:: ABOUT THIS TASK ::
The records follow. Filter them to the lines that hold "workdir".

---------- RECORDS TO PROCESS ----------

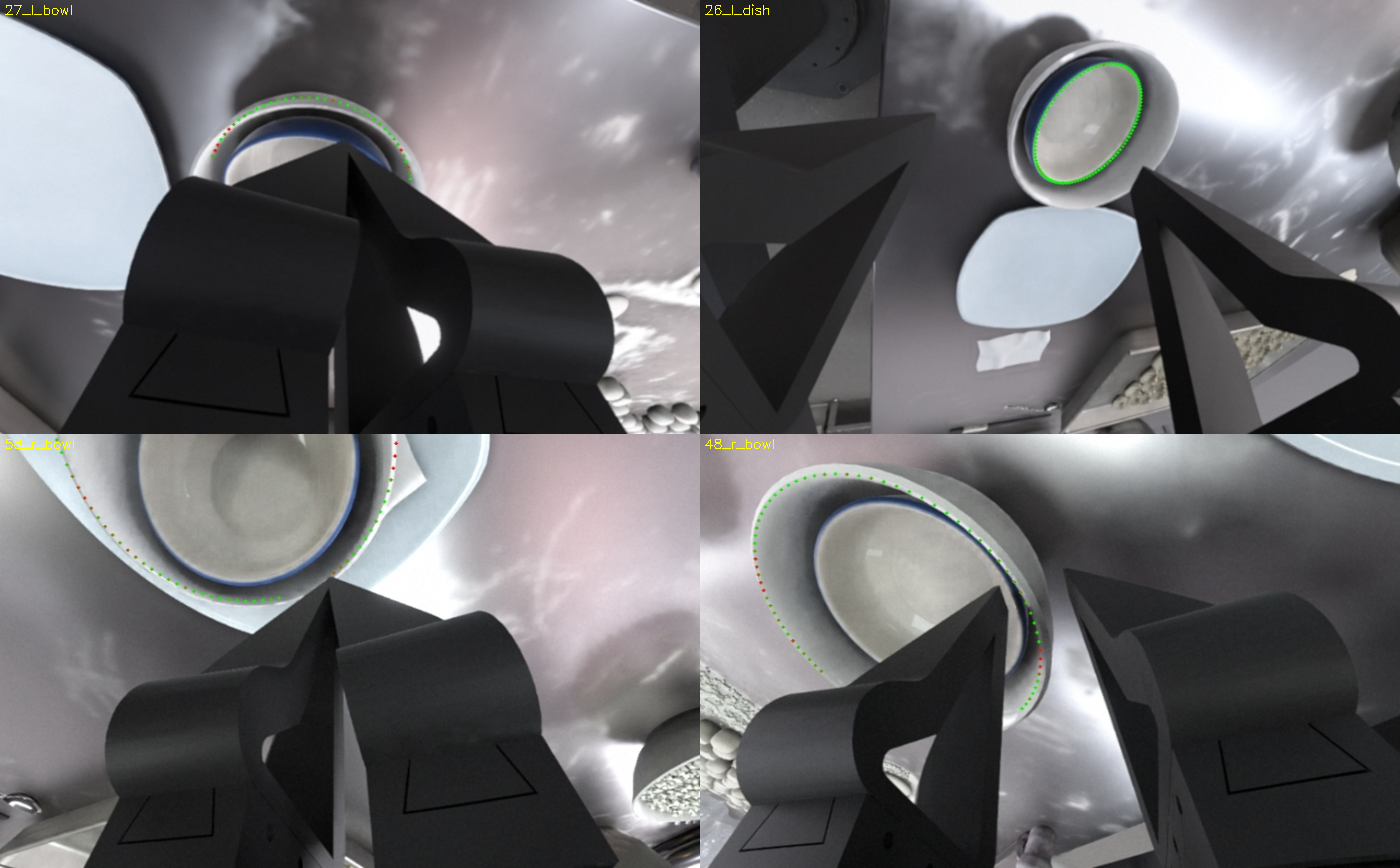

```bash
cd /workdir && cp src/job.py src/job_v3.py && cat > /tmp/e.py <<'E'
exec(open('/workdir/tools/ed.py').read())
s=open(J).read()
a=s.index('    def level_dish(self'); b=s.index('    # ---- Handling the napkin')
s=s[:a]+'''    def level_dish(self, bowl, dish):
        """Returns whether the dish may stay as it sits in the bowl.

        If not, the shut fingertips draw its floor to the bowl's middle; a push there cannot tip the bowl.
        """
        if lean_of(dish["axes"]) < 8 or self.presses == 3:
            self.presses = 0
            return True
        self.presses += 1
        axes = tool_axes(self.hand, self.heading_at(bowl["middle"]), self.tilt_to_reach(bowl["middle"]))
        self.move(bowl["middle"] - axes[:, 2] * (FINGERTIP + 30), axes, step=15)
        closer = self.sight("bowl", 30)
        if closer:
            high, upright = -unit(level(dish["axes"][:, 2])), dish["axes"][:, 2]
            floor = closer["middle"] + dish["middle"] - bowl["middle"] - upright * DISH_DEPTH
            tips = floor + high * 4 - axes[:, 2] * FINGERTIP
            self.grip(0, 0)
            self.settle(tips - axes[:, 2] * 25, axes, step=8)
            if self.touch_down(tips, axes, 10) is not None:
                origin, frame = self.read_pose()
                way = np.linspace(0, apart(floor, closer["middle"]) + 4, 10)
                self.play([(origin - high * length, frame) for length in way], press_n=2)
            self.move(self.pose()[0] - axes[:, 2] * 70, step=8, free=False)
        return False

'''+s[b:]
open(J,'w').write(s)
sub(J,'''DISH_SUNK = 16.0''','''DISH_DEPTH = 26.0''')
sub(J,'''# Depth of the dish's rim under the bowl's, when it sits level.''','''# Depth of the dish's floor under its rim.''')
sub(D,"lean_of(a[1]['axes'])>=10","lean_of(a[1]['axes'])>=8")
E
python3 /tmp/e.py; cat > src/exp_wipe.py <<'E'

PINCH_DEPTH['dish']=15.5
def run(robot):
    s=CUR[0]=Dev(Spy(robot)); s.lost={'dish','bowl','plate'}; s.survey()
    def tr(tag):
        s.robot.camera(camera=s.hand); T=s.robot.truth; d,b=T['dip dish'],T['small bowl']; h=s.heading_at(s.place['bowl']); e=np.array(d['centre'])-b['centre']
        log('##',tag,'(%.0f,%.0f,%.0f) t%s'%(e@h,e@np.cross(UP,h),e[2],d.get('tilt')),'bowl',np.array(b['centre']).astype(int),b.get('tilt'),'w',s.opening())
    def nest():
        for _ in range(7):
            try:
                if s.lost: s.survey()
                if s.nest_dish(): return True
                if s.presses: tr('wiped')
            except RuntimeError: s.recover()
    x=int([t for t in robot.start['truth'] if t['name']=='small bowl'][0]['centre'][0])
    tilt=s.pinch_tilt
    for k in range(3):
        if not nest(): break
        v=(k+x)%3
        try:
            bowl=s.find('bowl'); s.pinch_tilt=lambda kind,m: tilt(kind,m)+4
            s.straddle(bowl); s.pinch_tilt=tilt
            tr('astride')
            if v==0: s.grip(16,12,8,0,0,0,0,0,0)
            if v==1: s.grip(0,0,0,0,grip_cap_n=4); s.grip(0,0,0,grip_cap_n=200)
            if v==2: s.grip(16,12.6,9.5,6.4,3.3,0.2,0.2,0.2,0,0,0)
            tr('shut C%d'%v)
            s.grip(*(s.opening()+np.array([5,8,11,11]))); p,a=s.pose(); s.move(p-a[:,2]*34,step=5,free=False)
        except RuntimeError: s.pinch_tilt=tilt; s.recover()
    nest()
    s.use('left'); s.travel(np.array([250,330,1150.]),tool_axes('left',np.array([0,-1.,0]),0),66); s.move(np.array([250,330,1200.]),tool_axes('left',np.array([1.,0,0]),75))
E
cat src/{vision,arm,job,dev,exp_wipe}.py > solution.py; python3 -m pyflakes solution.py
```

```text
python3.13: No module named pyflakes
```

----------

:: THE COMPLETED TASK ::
cd /workdir && cp src/job.py src/job_v3.py && cat > /tmp/e.py <<'E'
exec(open('/workdir/tools/ed.py').read())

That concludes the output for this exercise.